Max Bowie: The Price Is Never Right

max-bowie
Max Bowie

No one likes having to pay for things, right? Despite having huge amounts of money at their fingertips, the financial industry is no exception. Market data and trading technology professionals at the largest firms may spend hundreds of millions of dollars per year on content and delivery, but anyone worth their salt is always looking for ways to reduce that spend—not just so their firm can save money overall, but also so they have spare cash to spend on more data and services—and the recession’s effect on budgets over recent years has only intensified that focus.

Years ago, firms simply picked what they believed to be the best terminal or datafeed and gave it to all their staff, to ensure quality and consistency. Then when their costs ballooned, firms took a closer look and found ways to conserve, banning premium services from certain off-trading floor areas—for example, only using end-of-day prices (much cheaper!) for valuing portfolios, or just trade data, rather than more expensive real-time quotes, for risk or position management.

Then they focused on the front office, using increasingly sophisticated techniques and software to monitor individual data consumption to determine who was making full use of the services they were paying for, and who could be downgraded to cheaper ones.

End-user firms aren’t the only ones minding their data costs. Advocacy group NetCoalition has been focused on exchange pricing policies and recently brought a lawsuit against the Securities Exchange Commission (SEC), which approves exchange data fees based on certain criteria. In this case, the US Court of Appeals for the District of Columbia last month accepted part of NetCoalition’s argument and ordered the SEC to review its approval of the New York Stock Exchange’s (NYSE’s) fees for its ArcaBook market depth product, on the basis that the SEC did not properly assess whether NYSE’s fees were “fair and reasonable.” The impact of this on NYSE and its fees is not yet clear. We may see lower fees in the future, but other exchanges say the uncertainty arising from this kind of action will discourage them from developing proprietary depth products—less revenue, but fewer headaches.

Reality Bites
Of course, vendors and exchanges always claim to work with clients to make their services as cheap as possible. For example, Chicago-based Barchart is incorporating trading functionality into its market data workstation, partly because clients want the ability to trade, but also in part because it will help cut costs for end users, since futures exchanges waive data fees for prices displayed in trading applications rather than view-only devices. Mark Haraburda, managing director of sales and business development at Barchart, says the move will allow the vendor to compete with trading systems vendors that also offer pricing and analytics and have been able to price their services cheaper because the trading component allows users to avoid exchange data fees.

However, end-users still frequently complain of hidden charges, new fees for old data, and opaque pricing—“We never even see a proper price list from some vendors,” says one data manager.

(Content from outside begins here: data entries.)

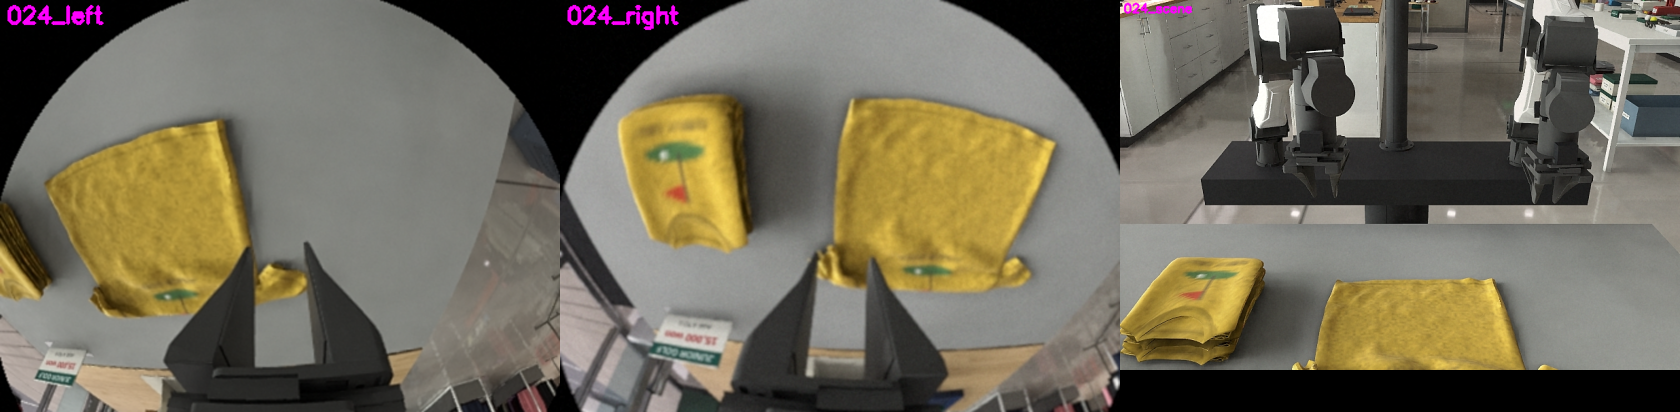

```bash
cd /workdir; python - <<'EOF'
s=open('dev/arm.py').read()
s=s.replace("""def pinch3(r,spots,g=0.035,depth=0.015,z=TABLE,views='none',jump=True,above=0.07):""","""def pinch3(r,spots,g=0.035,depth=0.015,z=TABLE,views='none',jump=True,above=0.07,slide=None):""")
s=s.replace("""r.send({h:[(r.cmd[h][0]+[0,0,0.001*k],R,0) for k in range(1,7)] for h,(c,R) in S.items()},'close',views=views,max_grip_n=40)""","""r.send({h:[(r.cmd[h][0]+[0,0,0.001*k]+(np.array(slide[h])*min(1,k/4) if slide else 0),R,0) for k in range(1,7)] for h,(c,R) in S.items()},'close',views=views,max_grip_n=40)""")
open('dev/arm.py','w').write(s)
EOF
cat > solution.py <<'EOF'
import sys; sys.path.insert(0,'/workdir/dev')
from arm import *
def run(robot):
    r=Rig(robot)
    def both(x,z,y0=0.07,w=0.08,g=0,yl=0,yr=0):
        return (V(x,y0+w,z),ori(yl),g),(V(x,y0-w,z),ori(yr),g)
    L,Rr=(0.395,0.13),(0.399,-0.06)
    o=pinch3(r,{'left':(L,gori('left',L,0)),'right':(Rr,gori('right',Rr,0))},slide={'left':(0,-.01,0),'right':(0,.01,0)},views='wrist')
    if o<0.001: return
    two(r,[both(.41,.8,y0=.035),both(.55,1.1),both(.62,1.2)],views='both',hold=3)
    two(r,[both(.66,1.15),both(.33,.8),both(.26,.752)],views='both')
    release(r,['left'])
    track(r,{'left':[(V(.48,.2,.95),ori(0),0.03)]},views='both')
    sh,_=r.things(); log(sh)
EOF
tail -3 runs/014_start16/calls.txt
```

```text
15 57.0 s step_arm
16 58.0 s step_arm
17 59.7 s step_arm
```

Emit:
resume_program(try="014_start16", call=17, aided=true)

But it’s just money, right? And banks have plenty of it, right? They complain about rising costs, but in the end they suck it up and write the checks … right? Not necessarily. At Inside Market Data’s New York conference in May, one panelist described how the year before, their bank had overlooked some fine print and missed a renewal date by a few days. Instead of dismissing it, the vendor in question demanded a new contract—on its terms. The bank reluctantly complied, but when that contract came due, cancelled the vendor’s services completely. The message: When times are tough, we need partners, not people who nickel-and-dime us.

I expect that philosophy to continue long after the industry drags itself clear from the crisis, and to become best practice going forward among those who see stability as an underlying factor for good planning, rather than a constraint on firms’ ability to be agile and flexible.